A Guerra das Malvinas foi desatada em 1982 por parte da ditadura do país, iniciada pelo golpe de 1976 e na época liderada pelo general Leopoldo Galtieri.

Como o regime vinha caindo em descrédito em meio à crise econômica, aos anos de autoritarismo e ao desaparecimento de cidadãos, Galtieri apelou para o sentimento de patriotismo e afirmou que enviaria tropas para “retomar” as ilhas Malvinas —ou Falkland, para os britânicos e habitantes locais.

No início a estratégia funcionou, mas o governo de Margaret Thatcher mandou soldados para expulsar os argentinos, e a opinião pública foi se dando conta de que um massacre se avizinhava. A guerra terminou em menos de três meses, com a rendição de Buenos Aires e um saldo de 649 mortos do lado argentino e 255 do britânico.

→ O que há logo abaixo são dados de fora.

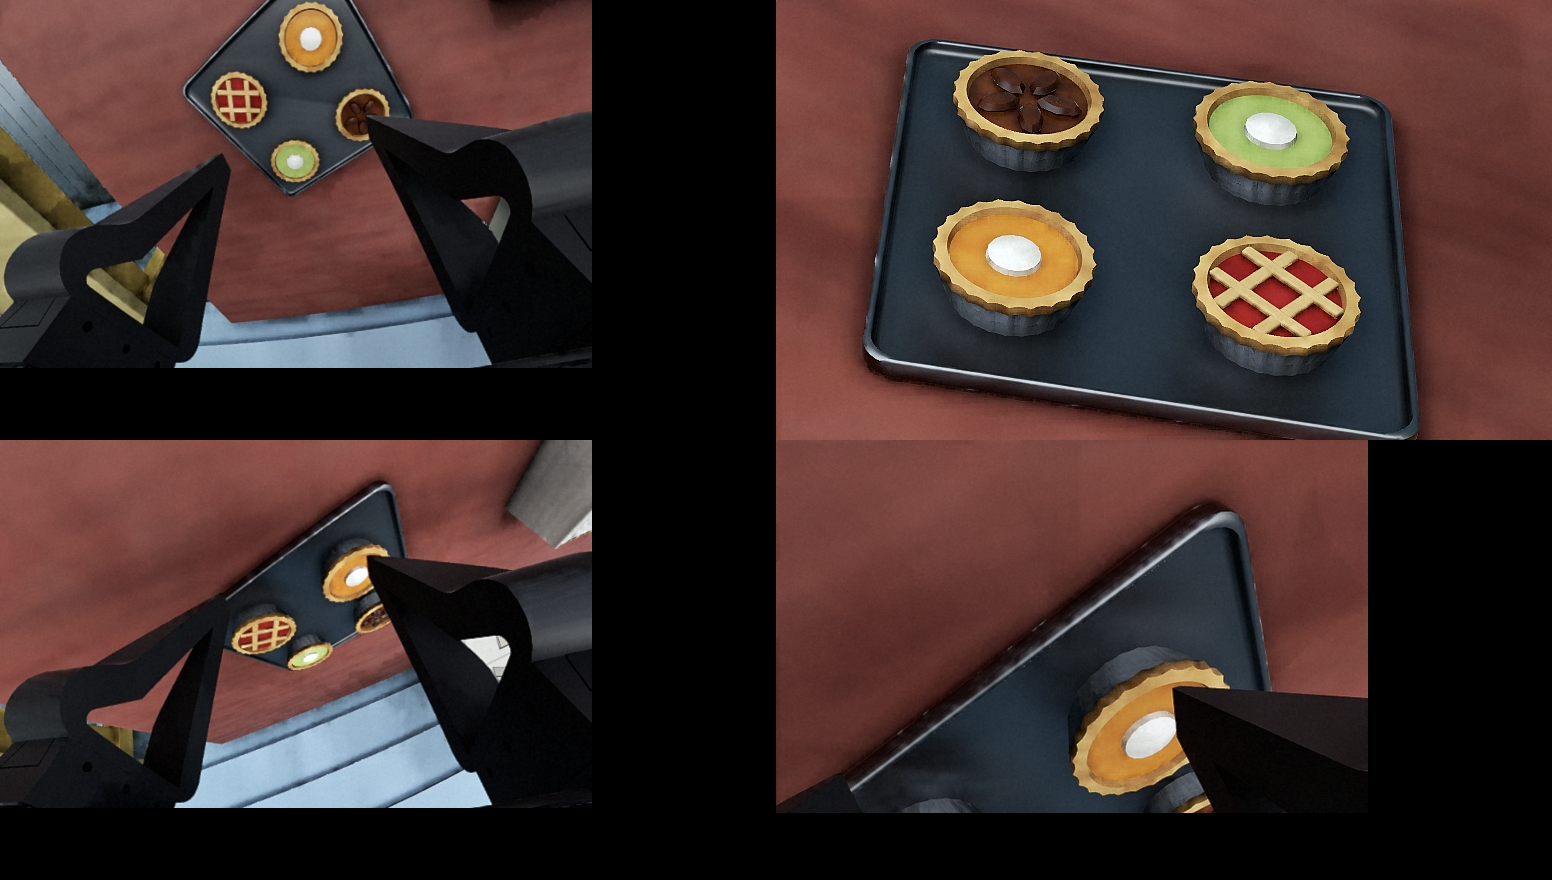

Até hoje, os argentinos sentem que o arquipélago lhes pertence, apesar de ser habitado por britânicos e seus descendentes há várias gerações, tendo inclusive votado em referendo a determinação de continuar com o status de estado associado ao Reino Unido.

Por isso, Milei reiterou agora uma “reivindicação inabalável” pela soberania do país sobre as ilhas, sem “meras palavras em fóruns internacionais com nenhum impacto na realidade”. “Comprometo-me a que, durante o nosso governo, possamos ter um roteiro claro para que as Malvinas voltem para as mãos argentinas”, afirmou.

Segundo o jornal La Nacion, esse plano incluiria uma relação bilateral mais próxima com o Reino Unido, a retomada dos voos às ilhas para os familiares dos mortos (cujos corpos seguem enterrados ali) e a conclusão da identificação dos restos dos soldados ainda sem nome, junto à Cruz Vermelha.

A Guerra das Malvinas também faz parte de um episódio pessoal conhecido na vida de Milei. Ele mesmo contou ao portal Perfil em 2018 que, no dia em que os militares invadiram as ilhas, ele assistia o feito na TV aos 11 anos e opinou que a invasão era um delírio e terminaria em derrota. O comentário resultou em uma das piores surras que sofreu de seu pai, e terminou com sua irmã, Karina, internada no hospital.

MILEI CONVIDA MILITARES PARA ‘PACTO DE MAIO’

Nesta terça, Milei também convidou os militares a participarem do chamado “pacto de maio”, um grande acordo com dez princípios liberais para o país que o presidente quer assinar com governadores em 25 de maio, na província de Córdoba. A ideia é chegar a consensos para destravar seu pacote de reformas da “lei ônibus” no Congresso.

“Quero estender um convite especial não só aos membros do Estado-Maior e das Forças Armadas, mas também às organizações de veteranos das Malvinas, para que sejam testemunhas e estandartes da nova Argentina”, afirmou o ultraliberal.

Seu discurso neste 2 de abril foi também um aceno à sua vice, Victoria Villarruel, com quem tenta afastar boatos de rusgas nas últimas semanas. Ela é filha, neta e sobrinha de militares e ficou conhecida na política pela sua defesa das vítimas de guerrilhas durante a ditadura.

No início da campanha à Presidência, esse tema ficava a cargo dela, mas ao longo do tempo Milei foi se aproximando dos militares e implantando uma visão revisionista do regime. No meio da corrida, ele passou a negar o número de 30 mil mortos e desaparecidos, adotado por movimentos sociais como o das Mães da Praça de Maio.

No último domingo (24), data em que a Argentina relembrou o aniversário do golpe, a Casa Rosada divulgou um vídeo de 12 minutos que novamente rejeitou a cifra, com a mensagem “por uma memória completa para que haja verdade e justiça”.